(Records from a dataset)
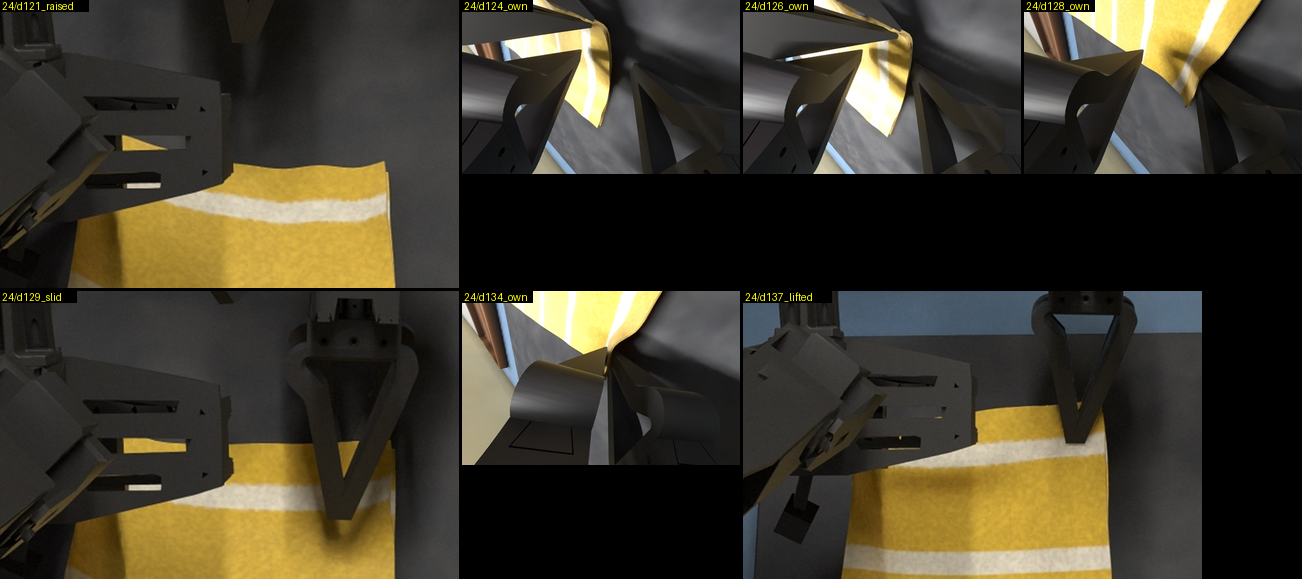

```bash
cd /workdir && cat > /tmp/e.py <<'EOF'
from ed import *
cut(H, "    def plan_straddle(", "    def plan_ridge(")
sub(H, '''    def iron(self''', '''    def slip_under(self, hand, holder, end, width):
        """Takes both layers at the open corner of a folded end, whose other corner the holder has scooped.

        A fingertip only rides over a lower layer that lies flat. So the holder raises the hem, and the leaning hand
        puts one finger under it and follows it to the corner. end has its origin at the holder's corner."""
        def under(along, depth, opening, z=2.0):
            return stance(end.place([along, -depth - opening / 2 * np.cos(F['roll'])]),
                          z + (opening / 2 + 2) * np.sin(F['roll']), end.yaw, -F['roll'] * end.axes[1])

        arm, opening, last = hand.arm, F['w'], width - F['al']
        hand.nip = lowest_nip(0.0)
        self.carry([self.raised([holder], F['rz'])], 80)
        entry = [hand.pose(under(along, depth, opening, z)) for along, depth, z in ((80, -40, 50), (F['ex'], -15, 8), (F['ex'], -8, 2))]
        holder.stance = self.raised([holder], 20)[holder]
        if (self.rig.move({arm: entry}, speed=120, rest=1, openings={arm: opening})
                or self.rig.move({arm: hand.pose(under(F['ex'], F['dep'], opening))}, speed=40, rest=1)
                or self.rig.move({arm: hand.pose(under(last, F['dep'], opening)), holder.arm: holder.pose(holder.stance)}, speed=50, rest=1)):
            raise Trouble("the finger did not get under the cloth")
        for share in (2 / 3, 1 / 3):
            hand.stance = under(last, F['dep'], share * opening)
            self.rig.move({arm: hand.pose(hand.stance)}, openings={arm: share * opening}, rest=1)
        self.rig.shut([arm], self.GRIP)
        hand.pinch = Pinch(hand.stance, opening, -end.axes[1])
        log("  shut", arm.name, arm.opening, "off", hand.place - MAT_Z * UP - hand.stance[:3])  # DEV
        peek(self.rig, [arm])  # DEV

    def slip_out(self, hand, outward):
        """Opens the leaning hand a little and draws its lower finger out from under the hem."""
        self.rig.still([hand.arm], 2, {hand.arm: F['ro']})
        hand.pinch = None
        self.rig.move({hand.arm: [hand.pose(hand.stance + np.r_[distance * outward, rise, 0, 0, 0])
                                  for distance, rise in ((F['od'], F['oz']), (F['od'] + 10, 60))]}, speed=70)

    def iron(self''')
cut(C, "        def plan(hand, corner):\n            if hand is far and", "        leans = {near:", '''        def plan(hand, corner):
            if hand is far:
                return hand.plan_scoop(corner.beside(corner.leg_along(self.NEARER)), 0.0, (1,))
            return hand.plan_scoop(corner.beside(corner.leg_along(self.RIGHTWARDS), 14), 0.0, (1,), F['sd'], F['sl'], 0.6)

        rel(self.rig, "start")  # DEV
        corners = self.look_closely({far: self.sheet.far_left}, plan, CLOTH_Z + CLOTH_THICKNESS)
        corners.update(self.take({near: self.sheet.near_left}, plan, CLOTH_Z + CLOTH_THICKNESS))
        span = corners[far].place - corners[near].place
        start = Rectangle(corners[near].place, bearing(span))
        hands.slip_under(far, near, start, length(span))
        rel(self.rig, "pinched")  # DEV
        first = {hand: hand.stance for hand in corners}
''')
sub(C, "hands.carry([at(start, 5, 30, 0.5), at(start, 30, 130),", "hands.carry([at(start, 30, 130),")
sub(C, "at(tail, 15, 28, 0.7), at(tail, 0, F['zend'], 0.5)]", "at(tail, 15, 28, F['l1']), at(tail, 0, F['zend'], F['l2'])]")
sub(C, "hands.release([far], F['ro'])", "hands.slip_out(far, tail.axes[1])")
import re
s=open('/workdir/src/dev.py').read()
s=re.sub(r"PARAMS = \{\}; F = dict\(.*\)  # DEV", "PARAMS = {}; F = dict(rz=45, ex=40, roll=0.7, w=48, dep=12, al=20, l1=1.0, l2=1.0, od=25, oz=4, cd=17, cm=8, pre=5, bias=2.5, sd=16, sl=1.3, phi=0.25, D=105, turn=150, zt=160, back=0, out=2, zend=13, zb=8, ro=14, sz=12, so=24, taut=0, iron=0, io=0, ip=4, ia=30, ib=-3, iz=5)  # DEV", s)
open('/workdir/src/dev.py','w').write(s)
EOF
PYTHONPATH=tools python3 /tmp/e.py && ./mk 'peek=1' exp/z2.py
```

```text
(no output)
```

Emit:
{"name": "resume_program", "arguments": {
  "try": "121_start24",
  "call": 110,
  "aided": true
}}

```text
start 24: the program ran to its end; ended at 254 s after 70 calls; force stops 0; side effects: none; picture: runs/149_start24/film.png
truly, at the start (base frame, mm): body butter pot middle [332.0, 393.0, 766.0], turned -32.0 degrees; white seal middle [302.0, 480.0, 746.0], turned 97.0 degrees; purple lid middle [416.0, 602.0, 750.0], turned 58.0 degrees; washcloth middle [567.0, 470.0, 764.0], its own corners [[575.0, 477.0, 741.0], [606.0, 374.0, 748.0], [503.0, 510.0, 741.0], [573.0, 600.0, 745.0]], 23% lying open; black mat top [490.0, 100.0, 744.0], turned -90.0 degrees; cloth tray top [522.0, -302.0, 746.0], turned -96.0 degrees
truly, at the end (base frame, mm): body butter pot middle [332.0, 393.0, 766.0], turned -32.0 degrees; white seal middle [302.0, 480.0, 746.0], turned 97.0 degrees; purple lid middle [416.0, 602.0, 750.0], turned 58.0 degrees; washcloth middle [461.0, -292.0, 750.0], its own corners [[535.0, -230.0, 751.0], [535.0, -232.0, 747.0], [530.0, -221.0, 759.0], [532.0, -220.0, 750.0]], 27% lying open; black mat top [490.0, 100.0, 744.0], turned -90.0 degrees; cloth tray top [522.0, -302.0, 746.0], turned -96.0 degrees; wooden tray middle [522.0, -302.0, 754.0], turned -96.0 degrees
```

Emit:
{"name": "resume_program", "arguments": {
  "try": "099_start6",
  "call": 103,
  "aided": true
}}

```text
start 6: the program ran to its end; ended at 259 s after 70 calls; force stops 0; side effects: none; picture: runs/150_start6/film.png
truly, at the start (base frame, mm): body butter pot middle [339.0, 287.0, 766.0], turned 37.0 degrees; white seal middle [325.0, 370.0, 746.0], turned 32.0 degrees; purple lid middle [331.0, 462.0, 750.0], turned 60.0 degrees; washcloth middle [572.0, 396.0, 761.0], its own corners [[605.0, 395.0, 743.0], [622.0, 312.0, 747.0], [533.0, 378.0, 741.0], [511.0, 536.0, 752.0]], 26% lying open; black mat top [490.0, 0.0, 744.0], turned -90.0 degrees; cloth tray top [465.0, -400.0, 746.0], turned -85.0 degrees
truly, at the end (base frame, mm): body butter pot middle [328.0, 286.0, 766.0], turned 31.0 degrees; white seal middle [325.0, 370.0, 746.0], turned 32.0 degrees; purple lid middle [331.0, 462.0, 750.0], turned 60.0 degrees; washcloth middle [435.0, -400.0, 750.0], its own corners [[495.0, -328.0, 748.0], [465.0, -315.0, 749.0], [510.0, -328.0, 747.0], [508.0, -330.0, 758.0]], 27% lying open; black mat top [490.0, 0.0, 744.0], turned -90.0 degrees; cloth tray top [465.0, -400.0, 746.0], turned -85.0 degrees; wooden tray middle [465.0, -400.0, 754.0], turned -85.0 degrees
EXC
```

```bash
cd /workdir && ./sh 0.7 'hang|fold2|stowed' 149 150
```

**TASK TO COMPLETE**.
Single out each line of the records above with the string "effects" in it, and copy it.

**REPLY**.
start 24: the program ran to its end; ended at 254 s after 70 calls; force stops 0; side effects: none; picture: runs/149_start24/film.png
start 6: the program ran to its end; ended at 259 s after 70 calls; force stops 0; side effects: none; picture: runs/150_start6/film.png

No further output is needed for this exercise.